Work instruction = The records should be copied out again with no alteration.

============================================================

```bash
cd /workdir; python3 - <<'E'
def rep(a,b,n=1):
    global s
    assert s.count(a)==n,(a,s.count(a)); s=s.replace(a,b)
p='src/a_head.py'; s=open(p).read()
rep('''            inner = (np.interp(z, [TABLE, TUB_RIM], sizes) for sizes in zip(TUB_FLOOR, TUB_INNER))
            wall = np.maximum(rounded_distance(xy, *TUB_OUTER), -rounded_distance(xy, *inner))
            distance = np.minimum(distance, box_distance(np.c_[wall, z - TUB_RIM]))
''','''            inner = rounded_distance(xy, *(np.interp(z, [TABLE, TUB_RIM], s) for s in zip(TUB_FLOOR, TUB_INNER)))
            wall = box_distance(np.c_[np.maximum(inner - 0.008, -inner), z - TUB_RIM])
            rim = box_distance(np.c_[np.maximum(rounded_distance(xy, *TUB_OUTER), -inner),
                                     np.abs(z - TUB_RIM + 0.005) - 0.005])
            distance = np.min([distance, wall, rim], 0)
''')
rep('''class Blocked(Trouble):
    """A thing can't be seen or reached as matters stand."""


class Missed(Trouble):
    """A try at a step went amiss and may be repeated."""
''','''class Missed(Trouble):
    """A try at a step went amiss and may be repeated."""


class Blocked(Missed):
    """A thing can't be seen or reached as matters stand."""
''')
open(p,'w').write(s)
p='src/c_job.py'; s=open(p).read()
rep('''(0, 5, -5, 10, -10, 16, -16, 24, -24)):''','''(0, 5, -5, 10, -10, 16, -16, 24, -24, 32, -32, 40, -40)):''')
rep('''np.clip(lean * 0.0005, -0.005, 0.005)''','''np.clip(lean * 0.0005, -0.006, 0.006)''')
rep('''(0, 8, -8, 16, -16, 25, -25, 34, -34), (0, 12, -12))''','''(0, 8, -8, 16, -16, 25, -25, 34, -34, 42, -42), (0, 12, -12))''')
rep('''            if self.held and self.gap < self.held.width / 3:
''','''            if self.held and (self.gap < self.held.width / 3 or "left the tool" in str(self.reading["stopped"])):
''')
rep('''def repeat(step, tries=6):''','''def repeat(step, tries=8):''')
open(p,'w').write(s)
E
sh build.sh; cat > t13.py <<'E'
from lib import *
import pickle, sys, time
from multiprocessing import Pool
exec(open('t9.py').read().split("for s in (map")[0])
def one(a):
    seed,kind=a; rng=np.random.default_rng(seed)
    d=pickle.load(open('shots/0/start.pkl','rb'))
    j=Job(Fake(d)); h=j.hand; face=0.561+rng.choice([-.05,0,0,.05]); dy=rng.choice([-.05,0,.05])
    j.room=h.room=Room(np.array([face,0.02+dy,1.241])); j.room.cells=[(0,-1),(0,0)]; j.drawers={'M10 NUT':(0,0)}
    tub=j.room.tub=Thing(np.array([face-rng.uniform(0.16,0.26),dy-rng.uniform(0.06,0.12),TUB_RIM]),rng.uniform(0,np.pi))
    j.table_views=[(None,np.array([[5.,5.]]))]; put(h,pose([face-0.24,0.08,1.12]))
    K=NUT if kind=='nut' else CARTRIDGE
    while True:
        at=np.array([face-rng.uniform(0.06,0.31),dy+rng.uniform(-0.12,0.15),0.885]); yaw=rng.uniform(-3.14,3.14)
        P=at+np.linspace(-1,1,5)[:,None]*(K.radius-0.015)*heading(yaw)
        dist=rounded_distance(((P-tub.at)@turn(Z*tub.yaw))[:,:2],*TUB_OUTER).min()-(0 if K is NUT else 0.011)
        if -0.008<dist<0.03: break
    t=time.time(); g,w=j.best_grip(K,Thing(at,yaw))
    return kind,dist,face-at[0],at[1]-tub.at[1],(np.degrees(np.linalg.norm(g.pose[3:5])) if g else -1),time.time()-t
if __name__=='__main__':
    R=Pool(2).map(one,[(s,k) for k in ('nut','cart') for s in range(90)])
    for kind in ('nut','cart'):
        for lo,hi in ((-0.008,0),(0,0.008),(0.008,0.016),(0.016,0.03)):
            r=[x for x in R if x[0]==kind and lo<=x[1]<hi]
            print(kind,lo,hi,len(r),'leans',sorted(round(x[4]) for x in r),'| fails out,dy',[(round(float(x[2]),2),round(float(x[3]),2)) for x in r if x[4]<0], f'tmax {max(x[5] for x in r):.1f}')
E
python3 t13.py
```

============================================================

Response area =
```bash
cd /workdir; python3 - <<'E'
def rep(a,b,n=1):
    global s
    assert s.count(a)==n,(a,s.count(a)); s=s.replace(a,b)
p='src/a_head.py'; s=open(p).read()
rep('''            inner = (np.interp(z, [TABLE, TUB_RIM], sizes) for sizes in zip(TUB_FLOOR, TUB_INNER))
            wall = np.maximum(rounded_distance(xy, *TUB_OUTER), -rounded_distance(xy, *inner))
            distance = np.minimum(distance, box_distance(np.c_[wall, z - TUB_RIM]))
''','''            inner = rounded_distance(xy, *(np.interp(z, [TABLE, TUB_RIM], s) for s in zip(TUB_FLOOR, TUB_INNER)))
            wall = box_distance(np.c_[np.maximum(inner - 0.008, -inner), z - TUB_RIM])
            rim = box_distance(np.c_[np.maximum(rounded_distance(xy, *TUB_OUTER), -inner),
                                     np.abs(z - TUB_RIM + 0.005) - 0.005])
            distance = np.min([distance, wall, rim], 0)
''')
rep('''class Blocked(Trouble):
    """A thing can't be seen or reached as matters stand."""


class Missed(Trouble):
    """A try at a step went amiss and may be repeated."""
''','''class Missed(Trouble):
    """A try at a step went amiss and may be repeated."""


class Blocked(Missed):
    """A thing can't be seen or reached as matters stand."""
''')
open(p,'w').write(s)
p='src/c_job.py'; s=open(p).read()
rep('''(0, 5, -5, 10, -10, 16, -16, 24, -24)):''','''(0, 5, -5, 10, -10, 16, -16, 24, -24, 32, -32, 40, -40)):''')
rep('''np.clip(lean * 0.0005, -0.005, 0.005)''','''np.clip(lean * 0.0005, -0.006, 0.006)''')
rep('''(0, 8, -8, 16, -16, 25, -25, 34, -34), (0, 12, -12))''','''(0, 8, -8, 16, -16, 25, -25, 34, -34, 42, -42), (0, 12, -12))''')
rep('''            if self.held and self.gap < self.held.width / 3:
''','''            if self.held and (self.gap < self.held.width / 3 or "left the tool" in str(self.reading["stopped"])):
''')
rep('''def repeat(step, tries=6):''','''def repeat(step, tries=8):''')
open(p,'w').write(s)
E
sh build.sh; cat > t13.py <<'E'
from lib import *
import pickle, sys, time
from multiprocessing import Pool
exec(open('t9.py').read().split("for s in (map")[0])
def one(a):
    seed,kind=a; rng=np.random.default_rng(seed)
    d=pickle.load(open('shots/0/start.pkl','rb'))
    j=Job(Fake(d)); h=j.hand; face=0.561+rng.choice([-.05,0,0,.05]); dy=rng.choice([-.05,0,.05])
    j.room=h.room=Room(np.array([face,0.02+dy,1.241])); j.room.cells=[(0,-1),(0,0)]; j.drawers={'M10 NUT':(0,0)}
    tub=j.room.tub=Thing(np.array([face-rng.uniform(0.16,0.26),dy-rng.uniform(0.06,0.12),TUB_RIM]),rng.uniform(0,np.pi))
    j.table_views=[(None,np.array([[5.,5.]]))]; put(h,pose([face-0.24,0.08,1.12]))
    K=NUT if kind=='nut' else CARTRIDGE
    while True:
        at=np.array([face-rng.uniform(0.06,0.31),dy+rng.uniform(-0.12,0.15),0.885]); yaw=rng.uniform(-3.14,3.14)
        P=at+np.linspace(-1,1,5)[:,None]*(K.radius-0.015)*heading(yaw)
        dist=rounded_distance(((P-tub.at)@turn(Z*tub.yaw))[:,:2],*TUB_OUTER).min()-(0 if K is NUT else 0.011)
        if -0.008<dist<0.03: break
    t=time.time(); g,w=j.best_grip(K,Thing(at,yaw))
    return kind,dist,face-at[0],at[1]-tub.at[1],(np.degrees(np.linalg.norm(g.pose[3:5])) if g else -1),time.time()-t
if __name__=='__main__':
    R=Pool(2).map(one,[(s,k) for k in ('nut','cart') for s in range(90)])
    for kind in ('nut','cart'):
        for lo,hi in ((-0.008,0),(0,0.008),(0.008,0.016),(0.016,0.03)):
            r=[x for x in R if x[0]==kind and lo<=x[1]<hi]
            print(kind,lo,hi,len(r),'leans',sorted(round(x[4]) for x in r),'| fails out,dy',[(round(float(x[2]),2),round(float(x[3]),2)) for x in r if x[4]<0], f'tmax {max(x[5] for x in r):.1f}')
E
python3 t13.py
```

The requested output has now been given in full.